Police have also blamed JMB for most of the extremist attacks in the South Asian nation since the late 1990s.

- IS link? -

University of Oslo researcher Mubashar Hasan called the verdict "a milestone", saying he hoped it would "give some sort of closure to the victims".

Japan's top government spokesman Yoshihide Suga did not comment on the ruling but thanked Dhaka "that the trial on this case was carried out promptly".

Defence lawyer Dalwar Hossain said there would be an appeal, claiming police had extracted confessions through torture.

An eighth man who had been charged was acquitted.

The hostage crisis marked an escalation in extremist attacks following a spate of murders claimed by IS and Al Qaeda of rights activists, gay people, foreigners and religious minorities.
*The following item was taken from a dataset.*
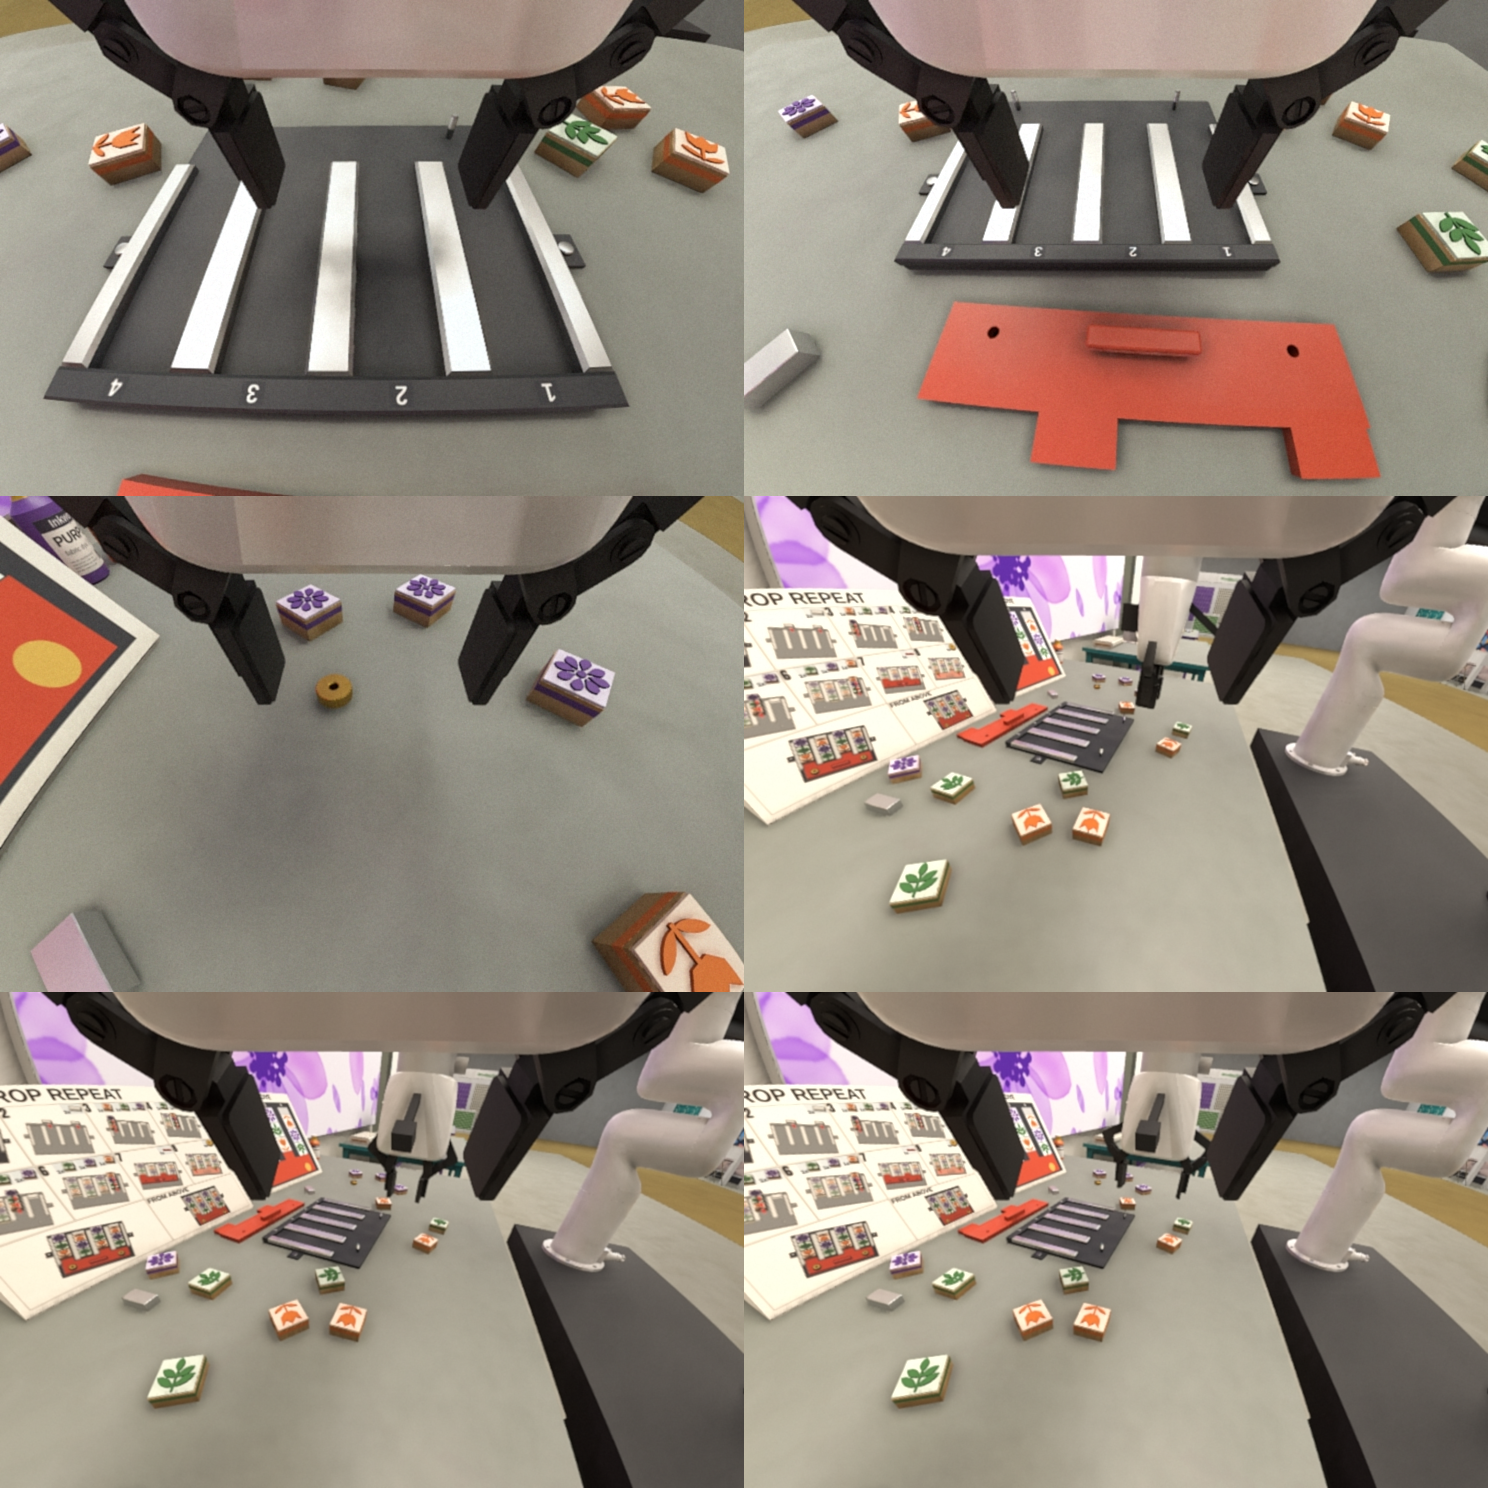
The assault was also seen as a major blow to Bangladesh's image as a moderate Muslim nation and the secular government launched a massive crackdown in its wake that saw more than 100 Islamist extremists killed and nearly 1,000 others arrested.

But Dhaka has repeatedly denied that international jihadist networks have a presence in the country.

The IS-linked news agency Amaq however published extensive details of the attack, including photos from inside the cafe.

Security was tight in the court complex and in the city of 18 million people ahead of the verdict.

It followed the recent arrest of nearly two dozen suspected extremists. Three Islamist extremists were also sentenced to death on Monday over the murder of one of their alleged leaders in 2012.